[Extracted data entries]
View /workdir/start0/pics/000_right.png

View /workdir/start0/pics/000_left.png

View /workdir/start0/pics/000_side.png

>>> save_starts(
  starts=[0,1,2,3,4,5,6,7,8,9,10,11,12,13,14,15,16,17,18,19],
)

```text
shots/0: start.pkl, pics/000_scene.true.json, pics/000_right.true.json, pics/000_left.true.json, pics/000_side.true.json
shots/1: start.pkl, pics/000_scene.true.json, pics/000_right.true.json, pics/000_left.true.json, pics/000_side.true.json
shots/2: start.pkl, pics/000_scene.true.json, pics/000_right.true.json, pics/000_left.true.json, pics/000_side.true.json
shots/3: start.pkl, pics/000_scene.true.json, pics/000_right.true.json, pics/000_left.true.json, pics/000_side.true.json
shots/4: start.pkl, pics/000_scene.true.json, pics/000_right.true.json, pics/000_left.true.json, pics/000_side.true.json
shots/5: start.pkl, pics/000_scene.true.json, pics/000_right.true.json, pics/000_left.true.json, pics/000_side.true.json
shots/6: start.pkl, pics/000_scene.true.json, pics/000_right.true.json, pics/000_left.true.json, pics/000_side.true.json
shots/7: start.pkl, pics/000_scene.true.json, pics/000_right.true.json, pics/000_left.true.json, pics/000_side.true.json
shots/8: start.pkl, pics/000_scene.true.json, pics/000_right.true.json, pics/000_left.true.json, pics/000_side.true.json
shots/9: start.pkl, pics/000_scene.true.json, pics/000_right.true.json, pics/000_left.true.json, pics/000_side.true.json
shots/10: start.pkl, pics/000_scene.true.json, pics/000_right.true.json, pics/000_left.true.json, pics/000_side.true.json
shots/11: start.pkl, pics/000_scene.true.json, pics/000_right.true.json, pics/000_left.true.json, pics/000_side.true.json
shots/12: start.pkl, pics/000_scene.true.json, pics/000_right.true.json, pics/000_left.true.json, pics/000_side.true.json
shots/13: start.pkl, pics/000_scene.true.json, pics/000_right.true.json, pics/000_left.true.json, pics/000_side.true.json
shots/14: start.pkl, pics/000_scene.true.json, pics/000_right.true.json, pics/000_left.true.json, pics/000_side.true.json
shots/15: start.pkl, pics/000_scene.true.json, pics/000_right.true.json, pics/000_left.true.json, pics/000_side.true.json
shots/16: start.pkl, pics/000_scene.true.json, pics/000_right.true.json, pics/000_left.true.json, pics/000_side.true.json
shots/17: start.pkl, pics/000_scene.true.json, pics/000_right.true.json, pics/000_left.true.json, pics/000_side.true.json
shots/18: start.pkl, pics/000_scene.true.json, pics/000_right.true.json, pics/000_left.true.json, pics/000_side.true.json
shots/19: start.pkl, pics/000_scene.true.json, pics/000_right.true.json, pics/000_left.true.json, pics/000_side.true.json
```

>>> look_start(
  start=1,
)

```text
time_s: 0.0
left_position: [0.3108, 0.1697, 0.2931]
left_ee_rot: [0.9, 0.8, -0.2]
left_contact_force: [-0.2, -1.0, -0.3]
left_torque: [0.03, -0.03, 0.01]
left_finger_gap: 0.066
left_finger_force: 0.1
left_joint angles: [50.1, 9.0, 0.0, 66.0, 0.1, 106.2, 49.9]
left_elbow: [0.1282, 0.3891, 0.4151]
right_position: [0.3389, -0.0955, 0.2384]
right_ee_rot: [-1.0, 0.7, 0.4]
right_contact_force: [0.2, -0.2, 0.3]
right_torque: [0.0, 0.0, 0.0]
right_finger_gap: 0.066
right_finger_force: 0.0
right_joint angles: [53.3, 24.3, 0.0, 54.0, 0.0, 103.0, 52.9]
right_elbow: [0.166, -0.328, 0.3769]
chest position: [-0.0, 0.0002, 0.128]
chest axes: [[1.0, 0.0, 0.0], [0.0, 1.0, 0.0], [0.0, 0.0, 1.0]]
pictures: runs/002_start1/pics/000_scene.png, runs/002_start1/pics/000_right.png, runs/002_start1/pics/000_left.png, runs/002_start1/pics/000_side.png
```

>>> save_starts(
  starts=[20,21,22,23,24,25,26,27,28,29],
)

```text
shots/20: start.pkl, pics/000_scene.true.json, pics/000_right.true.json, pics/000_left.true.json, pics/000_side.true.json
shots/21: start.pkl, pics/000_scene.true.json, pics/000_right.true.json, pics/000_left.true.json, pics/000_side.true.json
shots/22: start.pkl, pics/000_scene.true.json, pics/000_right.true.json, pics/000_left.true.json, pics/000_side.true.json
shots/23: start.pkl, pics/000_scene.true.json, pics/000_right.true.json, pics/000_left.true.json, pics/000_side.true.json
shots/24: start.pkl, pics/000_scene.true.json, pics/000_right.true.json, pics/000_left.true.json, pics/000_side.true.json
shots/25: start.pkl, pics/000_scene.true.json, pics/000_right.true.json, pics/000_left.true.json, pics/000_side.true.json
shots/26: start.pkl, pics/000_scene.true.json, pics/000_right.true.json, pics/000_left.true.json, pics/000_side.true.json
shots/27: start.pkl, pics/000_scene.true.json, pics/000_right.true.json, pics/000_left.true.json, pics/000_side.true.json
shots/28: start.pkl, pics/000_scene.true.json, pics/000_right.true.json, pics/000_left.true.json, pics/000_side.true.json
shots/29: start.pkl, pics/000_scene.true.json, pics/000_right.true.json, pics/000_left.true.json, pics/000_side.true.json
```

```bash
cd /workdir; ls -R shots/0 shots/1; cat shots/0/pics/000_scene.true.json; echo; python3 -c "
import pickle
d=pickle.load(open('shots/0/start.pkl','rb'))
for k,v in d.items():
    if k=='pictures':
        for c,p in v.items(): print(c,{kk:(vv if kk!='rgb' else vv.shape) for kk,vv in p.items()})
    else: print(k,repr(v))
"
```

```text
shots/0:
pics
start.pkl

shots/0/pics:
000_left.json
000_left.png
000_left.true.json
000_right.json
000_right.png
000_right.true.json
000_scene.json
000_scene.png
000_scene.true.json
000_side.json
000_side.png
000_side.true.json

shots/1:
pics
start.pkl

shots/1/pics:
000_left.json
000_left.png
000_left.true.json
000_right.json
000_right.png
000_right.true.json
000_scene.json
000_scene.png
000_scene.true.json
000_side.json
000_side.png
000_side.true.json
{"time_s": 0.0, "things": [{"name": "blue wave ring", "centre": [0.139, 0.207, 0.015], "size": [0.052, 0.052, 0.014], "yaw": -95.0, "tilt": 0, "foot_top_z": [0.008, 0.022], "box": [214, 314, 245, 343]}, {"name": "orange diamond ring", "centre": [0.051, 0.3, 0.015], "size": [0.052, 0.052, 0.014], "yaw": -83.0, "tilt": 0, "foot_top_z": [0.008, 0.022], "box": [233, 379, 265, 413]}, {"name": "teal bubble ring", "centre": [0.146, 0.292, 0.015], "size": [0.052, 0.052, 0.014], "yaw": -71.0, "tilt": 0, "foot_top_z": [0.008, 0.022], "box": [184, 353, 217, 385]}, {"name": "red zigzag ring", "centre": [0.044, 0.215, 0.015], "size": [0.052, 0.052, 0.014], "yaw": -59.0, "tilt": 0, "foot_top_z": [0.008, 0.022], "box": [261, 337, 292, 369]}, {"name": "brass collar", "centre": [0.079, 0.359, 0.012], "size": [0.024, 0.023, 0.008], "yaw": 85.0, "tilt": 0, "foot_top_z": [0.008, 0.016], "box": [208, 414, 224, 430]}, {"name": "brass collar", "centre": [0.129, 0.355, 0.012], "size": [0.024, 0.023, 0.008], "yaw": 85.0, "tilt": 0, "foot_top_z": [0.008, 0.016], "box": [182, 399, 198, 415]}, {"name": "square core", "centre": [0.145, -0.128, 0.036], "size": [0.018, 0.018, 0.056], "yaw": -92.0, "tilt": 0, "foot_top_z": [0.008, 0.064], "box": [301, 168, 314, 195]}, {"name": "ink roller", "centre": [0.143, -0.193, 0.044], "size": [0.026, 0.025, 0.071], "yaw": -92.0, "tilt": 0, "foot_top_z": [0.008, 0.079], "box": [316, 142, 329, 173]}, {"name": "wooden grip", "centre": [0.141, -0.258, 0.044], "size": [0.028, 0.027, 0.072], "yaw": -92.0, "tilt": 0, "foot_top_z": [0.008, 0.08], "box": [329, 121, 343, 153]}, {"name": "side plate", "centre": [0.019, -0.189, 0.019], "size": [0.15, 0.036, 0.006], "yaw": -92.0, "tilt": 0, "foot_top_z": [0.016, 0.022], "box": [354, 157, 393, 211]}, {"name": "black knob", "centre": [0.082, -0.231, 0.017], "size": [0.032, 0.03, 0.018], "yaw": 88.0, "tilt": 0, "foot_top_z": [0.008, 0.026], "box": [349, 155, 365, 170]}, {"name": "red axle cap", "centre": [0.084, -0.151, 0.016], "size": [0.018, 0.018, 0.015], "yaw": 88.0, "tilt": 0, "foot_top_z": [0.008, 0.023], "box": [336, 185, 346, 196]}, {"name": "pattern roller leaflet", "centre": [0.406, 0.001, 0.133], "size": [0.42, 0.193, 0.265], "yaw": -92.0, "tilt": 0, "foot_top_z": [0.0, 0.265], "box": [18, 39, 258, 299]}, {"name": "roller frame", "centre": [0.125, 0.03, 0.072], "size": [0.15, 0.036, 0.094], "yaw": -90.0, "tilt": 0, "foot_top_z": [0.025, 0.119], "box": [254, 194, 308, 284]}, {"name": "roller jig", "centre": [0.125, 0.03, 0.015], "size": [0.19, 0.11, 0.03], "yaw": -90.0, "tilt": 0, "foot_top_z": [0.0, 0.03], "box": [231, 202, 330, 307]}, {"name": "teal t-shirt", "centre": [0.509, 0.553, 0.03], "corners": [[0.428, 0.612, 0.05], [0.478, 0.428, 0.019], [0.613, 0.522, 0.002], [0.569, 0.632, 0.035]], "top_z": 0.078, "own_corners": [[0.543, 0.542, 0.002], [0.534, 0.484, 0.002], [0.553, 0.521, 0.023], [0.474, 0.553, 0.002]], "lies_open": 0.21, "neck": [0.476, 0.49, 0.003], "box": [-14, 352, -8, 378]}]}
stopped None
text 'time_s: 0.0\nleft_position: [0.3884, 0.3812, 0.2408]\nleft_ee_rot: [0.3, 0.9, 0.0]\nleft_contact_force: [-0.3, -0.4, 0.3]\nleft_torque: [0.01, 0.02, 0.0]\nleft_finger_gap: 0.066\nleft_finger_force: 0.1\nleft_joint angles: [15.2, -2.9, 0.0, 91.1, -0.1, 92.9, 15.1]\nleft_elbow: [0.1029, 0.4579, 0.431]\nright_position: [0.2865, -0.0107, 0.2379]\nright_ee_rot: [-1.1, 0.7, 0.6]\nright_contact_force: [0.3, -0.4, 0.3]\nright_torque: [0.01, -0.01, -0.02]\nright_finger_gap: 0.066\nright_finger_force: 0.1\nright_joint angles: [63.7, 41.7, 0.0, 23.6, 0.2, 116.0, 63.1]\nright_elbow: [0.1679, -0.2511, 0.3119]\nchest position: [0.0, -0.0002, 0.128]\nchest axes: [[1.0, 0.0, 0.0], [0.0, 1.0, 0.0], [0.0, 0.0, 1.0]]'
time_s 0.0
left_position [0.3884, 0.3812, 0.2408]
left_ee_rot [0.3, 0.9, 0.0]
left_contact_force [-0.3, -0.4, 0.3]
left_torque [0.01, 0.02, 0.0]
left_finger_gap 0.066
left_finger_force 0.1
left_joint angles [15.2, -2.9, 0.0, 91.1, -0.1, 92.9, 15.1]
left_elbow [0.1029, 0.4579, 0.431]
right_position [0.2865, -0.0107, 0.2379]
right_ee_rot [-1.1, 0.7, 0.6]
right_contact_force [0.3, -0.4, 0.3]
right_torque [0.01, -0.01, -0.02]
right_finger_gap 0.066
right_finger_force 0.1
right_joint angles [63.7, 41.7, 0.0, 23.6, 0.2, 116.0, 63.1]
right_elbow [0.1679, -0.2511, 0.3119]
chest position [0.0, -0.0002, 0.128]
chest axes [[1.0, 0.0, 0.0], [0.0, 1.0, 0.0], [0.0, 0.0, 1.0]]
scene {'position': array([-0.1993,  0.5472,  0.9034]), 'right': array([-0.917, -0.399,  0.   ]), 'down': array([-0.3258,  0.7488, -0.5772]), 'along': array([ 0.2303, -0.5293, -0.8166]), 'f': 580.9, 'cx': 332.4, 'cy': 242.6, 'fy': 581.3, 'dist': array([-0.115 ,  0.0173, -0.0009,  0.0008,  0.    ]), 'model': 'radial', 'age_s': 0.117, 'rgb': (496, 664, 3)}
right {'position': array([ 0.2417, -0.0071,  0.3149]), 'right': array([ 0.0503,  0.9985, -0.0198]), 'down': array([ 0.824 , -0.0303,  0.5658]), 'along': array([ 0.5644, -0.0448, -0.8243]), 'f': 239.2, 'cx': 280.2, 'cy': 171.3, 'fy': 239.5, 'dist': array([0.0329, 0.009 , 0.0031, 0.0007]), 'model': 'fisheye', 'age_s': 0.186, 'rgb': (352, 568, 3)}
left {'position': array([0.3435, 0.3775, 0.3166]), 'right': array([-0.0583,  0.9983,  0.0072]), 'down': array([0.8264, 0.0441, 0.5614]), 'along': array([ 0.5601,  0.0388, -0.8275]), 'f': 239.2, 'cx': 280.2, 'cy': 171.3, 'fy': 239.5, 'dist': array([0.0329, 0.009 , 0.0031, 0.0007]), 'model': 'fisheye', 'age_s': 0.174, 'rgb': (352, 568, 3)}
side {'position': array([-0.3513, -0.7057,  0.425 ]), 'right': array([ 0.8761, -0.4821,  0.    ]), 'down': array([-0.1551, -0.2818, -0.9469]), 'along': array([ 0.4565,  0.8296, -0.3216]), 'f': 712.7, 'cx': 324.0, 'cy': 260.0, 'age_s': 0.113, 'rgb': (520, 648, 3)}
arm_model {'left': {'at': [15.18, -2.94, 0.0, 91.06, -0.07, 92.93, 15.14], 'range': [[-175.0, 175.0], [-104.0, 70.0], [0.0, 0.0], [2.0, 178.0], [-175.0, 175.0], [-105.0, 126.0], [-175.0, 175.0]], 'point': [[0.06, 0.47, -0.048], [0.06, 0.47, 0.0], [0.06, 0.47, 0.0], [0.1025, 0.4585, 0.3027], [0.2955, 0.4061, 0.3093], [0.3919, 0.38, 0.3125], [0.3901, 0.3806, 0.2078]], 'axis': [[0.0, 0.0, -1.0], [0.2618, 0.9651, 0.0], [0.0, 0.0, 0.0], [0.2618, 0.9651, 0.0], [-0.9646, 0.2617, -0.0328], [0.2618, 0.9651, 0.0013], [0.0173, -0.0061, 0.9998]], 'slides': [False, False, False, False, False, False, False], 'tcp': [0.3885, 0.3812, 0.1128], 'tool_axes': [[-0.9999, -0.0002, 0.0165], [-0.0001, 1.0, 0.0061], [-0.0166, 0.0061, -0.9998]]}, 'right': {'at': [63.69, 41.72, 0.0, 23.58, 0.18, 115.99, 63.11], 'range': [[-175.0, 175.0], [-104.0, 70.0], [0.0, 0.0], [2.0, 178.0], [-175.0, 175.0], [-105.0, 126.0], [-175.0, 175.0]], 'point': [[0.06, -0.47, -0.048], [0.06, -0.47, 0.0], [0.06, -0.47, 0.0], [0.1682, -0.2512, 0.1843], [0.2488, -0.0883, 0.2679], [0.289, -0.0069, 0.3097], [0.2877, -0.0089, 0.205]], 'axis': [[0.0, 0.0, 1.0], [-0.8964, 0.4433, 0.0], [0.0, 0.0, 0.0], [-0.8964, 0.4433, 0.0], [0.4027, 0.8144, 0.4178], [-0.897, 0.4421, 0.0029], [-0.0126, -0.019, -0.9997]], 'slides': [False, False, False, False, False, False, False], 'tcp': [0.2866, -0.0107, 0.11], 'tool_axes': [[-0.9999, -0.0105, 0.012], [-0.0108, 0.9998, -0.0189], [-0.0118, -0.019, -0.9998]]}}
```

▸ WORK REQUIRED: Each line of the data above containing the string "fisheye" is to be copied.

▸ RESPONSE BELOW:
right {'position': array([ 0.2417, -0.0071,  0.3149]), 'right': array([ 0.0503,  0.9985, -0.0198]), 'down': array([ 0.824 , -0.0303,  0.5658]), 'along': array([ 0.5644, -0.0448, -0.8243]), 'f': 239.2, 'cx': 280.2, 'cy': 171.3, 'fy': 239.5, 'dist': array([0.0329, 0.009 , 0.0031, 0.0007]), 'model': 'fisheye', 'age_s': 0.186, 'rgb': (352, 568, 3)}
left {'position': array([0.3435, 0.3775, 0.3166]), 'right': array([-0.0583,  0.9983,  0.0072]), 'down': array([0.8264, 0.0441, 0.5614]), 'along': array([ 0.5601,  0.0388, -0.8275]), 'f': 239.2, 'cx': 280.2, 'cy': 171.3, 'fy': 239.5, 'dist': array([0.0329, 0.009 , 0.0031, 0.0007]), 'model': 'fisheye', 'age_s': 0.174, 'rgb': (352, 568, 3)}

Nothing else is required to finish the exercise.